妊婦のメンタルケアや産後ケアについてお聞かせください。

2022年からは新たに産後ケア施設を開設しました。育児や母乳に関することから、母親のメンタル面まで幅広くサポートしています。メンタルケアにおいては妊婦健診の段階で迅速に対処することで、産後うつや育児放棄、虐待の芽を摘むことにつながります。妊婦さんの中には10代の方もいますし、精神疾患のある方もいらっしゃいます。必要に応じて自治体と連携して保健師さんに訪問をお願いしたりしています。さらに産後ケア施設では、同じような悩みを抱えるお母さん同士が交流できる場を設けているほか、希望する方には育児や生活について助産師がマンツーマンで寄り添う「パーソナル産後ケア」も実施しています。育児は想定外の連続で、まったく理想どおりにはいかないものです。とにかく、お一人で悩みを抱え込まず、何なりと相談してほしいですね。
最後に読者へのメッセージをお願いします。

出産というのは母親が命を懸けて新しい生命を生み出すとても尊いことです。ですから私は常に敬意を持って妊婦さんに接するようにしています。妊婦さんによって理想とする出産の形は違うでしょう。病院としても尊重しながらできる限り対応したいですね。スタッフにも「患者さんにとって良いことかどうか」を意識してほしいと話しています。また、よりきめ細かな新生児および小児医療の提供をめざしたいと考え、2022年8月には当院隣の敷地に小児科を独立する形で「恵愛こどもクリニック」を開設しました。さらにそのクリニックの南側には、ハンディキャップがある子もない子も同じように楽しめるユニバーサルデザインの公園も設立いたしました。子どもたちはもちろん、ご家族や妊婦さんもほっとできる場所になればと思っています。

林 隆 理事長
1996年日本医科大学卒業後、同大学付属病院産婦人科にて研修。

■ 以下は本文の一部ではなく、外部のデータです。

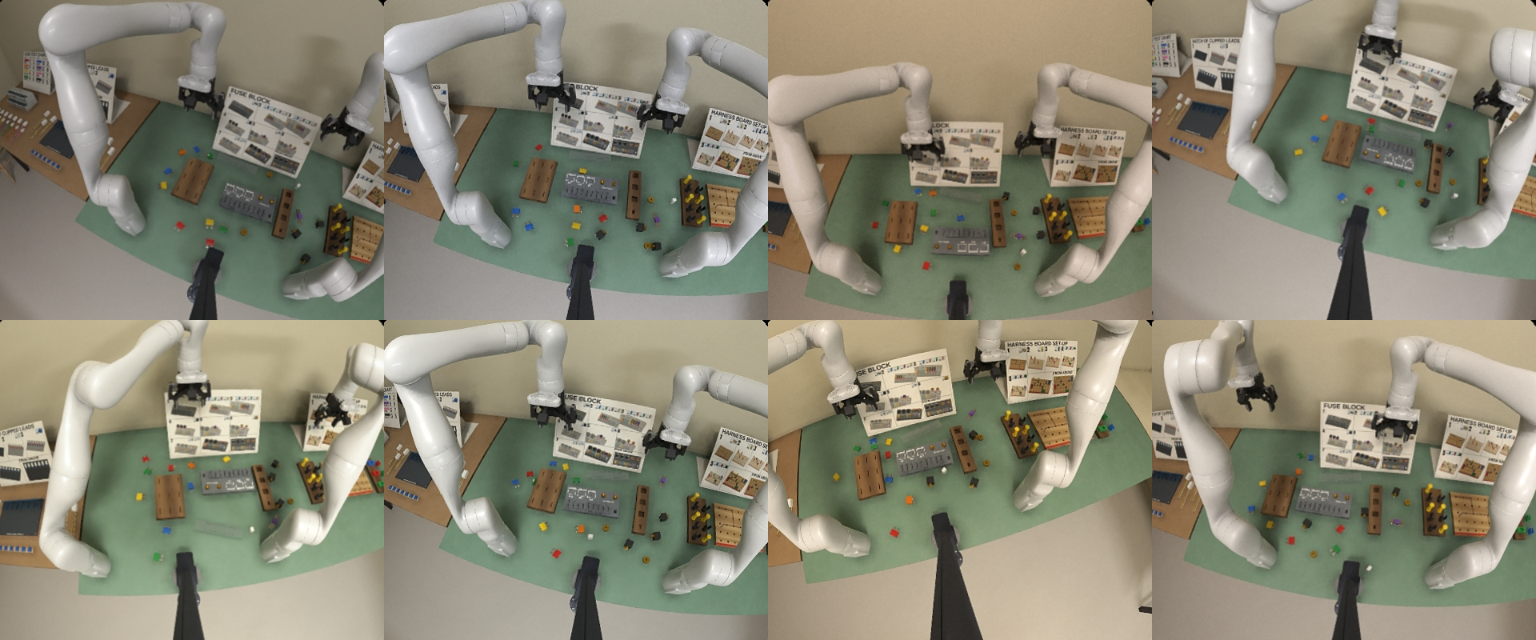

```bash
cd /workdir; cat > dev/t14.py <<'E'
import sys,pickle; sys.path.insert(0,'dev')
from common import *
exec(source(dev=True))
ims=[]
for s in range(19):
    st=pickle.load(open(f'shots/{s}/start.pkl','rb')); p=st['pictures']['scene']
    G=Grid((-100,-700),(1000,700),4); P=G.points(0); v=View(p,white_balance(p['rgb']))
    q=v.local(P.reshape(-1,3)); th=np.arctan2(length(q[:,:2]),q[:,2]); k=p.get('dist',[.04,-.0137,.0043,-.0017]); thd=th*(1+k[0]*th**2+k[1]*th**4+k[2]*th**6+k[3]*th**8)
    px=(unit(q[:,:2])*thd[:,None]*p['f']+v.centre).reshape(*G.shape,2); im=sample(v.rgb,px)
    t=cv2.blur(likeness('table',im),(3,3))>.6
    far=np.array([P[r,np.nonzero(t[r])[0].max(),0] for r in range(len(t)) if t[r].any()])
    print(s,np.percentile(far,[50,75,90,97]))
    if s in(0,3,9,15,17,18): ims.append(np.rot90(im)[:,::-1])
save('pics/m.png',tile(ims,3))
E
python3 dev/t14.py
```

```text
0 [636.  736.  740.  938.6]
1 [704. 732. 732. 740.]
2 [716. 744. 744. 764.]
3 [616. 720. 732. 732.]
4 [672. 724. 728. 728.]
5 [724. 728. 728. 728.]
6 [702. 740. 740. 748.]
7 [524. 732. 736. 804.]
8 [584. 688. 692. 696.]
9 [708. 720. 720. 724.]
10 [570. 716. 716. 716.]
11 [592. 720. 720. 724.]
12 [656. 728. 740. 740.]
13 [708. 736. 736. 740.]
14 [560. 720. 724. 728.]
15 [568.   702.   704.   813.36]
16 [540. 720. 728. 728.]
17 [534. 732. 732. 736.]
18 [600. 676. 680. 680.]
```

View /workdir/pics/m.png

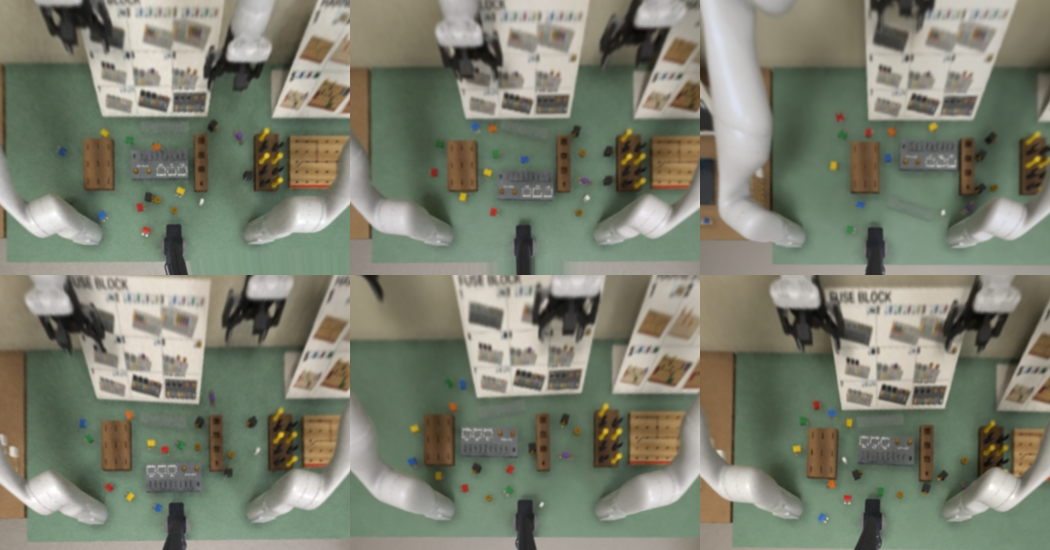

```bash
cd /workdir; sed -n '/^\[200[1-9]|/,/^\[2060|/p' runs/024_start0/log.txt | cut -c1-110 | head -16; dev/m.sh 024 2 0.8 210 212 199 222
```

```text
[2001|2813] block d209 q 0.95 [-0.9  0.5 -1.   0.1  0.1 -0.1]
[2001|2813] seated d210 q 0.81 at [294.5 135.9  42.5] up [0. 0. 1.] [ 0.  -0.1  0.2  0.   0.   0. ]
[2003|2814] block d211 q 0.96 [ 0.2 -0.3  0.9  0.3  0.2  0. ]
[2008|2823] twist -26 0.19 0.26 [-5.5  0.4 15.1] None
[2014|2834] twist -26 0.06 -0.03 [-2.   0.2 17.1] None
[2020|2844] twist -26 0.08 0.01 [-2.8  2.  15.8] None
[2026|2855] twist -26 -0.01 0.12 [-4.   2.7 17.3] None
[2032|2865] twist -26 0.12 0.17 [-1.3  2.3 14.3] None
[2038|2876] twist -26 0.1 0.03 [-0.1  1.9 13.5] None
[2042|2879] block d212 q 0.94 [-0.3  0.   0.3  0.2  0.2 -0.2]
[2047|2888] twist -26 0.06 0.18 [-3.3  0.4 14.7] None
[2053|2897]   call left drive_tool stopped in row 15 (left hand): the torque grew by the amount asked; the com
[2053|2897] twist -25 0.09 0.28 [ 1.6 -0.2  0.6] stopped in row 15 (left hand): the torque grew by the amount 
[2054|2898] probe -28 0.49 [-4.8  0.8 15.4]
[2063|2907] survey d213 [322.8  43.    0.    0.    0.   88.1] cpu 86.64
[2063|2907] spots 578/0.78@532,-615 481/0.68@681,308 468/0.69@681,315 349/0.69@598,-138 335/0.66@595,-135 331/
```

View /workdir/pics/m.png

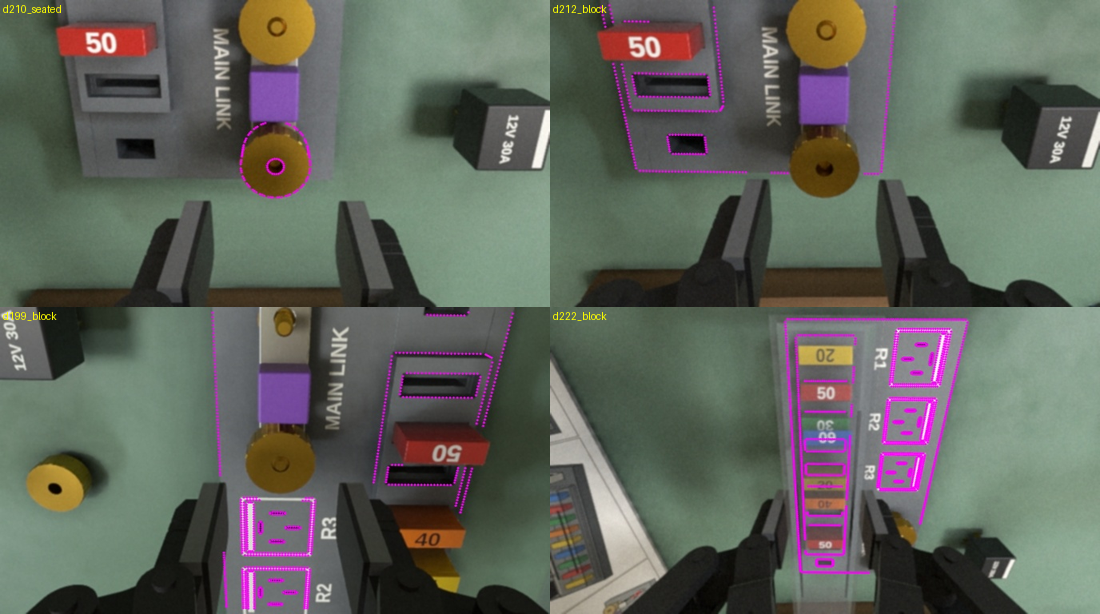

その後、葛飾赤十字産院、東京都立墨東病院周産期センター、埼玉医科大学総合医療センターなどで主に産科周産期医療に従事。2004年恵愛病院副院長に就任。その後2014年より同院理事長・院長に就任。地域の患者が安心して快適に出産できる病院づくりに専念。日本産科婦人科学会産婦人科専門医。